На этот раз его радость была омрачена лёгкой грустью расставания. Он то и дело прикасался к её животу, чувствуя под ладонью твёрдую, тёплую выпуклость.
— Эх, я опять пропущу всё самое интересное, — вздыхал он, но глаза его по-прежнему сияли. — Вернусь — а у меня уже почти готовый наследник будет! Ты только береги себя, солнышко. И его.
Он говорил «наследник», «мой сын», и каждое такое слово заставляло Марину внутренне сжиматься. Алексей в эти дни был мрачнее тучи. Он молча наблюдал за сборами отчима, за его ласковыми, собственническими жестами по отношению к матери, и в его глазах стояла буря из ревности, страха и какого-то дикого, животного недоумения.
В последний вечер Виктор накрыл на стол, рассказывал за ужином морские байки, пытаясь разрядить обстановку. Но напряжение витало в воздухе, плотное и невысказанное. Марина ловила на себе взгляд сына — тяжёлый, полный немого вопроса, и тут же отводила глаза, чувствуя, как по спине бегут мурашки.
Провожая Виктора утром до такси, она держалась за его руку, стараясь запомнить это ощущение — уверенность, надёжность, простое мужское тепло, которое, казалось, уже навсегда осталось в другом, параллельном мире.

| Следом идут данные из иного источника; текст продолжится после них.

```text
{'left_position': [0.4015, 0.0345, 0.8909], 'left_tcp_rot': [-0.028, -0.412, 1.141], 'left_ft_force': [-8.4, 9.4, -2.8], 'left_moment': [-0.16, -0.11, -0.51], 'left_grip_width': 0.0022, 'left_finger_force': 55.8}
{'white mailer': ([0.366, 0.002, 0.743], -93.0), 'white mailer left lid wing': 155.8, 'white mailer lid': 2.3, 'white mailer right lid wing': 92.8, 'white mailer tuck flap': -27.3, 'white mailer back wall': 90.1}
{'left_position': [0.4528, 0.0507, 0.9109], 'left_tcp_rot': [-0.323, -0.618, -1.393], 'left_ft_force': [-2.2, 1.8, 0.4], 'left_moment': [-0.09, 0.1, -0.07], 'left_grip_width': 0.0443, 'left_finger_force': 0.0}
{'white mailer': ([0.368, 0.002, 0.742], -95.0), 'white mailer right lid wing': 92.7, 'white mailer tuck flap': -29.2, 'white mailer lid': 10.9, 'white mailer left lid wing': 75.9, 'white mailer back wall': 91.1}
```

Такси тронулось, и она осталась стоять на тротуаре, одна с растущей внутри жизнью и с сыном, который молча ждал её в квартире, чтобы их странный, мучительный союз продолжился вновь.
***
Дверь квартиры закрылась за ней с тихим щелчком, отрезав последнюю ниточку, связывающую с нормальным миром. Она ещё стояла, прислонившись спиной к дереву, пытаясь перевести дыхание, как он оказался перед ней.
Его движение было резким, порывистым. Он не целовал её — он захватил её губы, властно и безраздельно, как будто стирая следы другого мужчины, другого воздуха, другой жизни. В его поцелуе не было нежности, только голодное, яростное утверждение своего права. Она попыталось отстраниться, слабо уперевшись ладонями в его грудь, но он был неумолим.
Он развернул её, прижал к прохладной стене прихожей. Его руки были грубыми и поспешными. Одна застежка, вторая — и её штаны спустились вниз. Воздух холодком коснулся кожи, но тут же его тело, горячее и напряжённое, прижалось к ней. Он вошёл в неё резко, без прелюдий, с тихим, сдавленным стоном — не удовольствия, а ярости и мучительной потребности.
— Моя, — прошипел он ей в ухо, и его дыхание обжигало кожу. — Ты слышишь? Моя. Он тебя не заберёт. Никогда.
Он двигался с отчаянной, почти болезненной силой, словно пытался не просто обладать ею, а стереть эти два месяца, вернуть всё назад, к их тайному миру, где не было никого, кроме них. Его пальцы впились в её бёдра, оставляя следы. Его губы жгли её шею, плечо, оставляя метки собственности.
А она… Она зажмурилась, пытаясь отключиться, но её тело, знавшее его слишком хорошо, уже отвечало ему предательским трепетом. В горле стоял ком от слёз и стыда, но низ живота сжимался от знакомого, ненавистного ей самой наслаждения. Она ненавидела его в этот момент. Ненавидела себя. Но её руки сами обвили его шею, а бёдра встретили его яростный ритм. Она кончила тихо, беззвучно, уткнувшись лицом в его плечо, в горьком осознании того, что эта связь — их общая болезнь, от которой нет исцеления.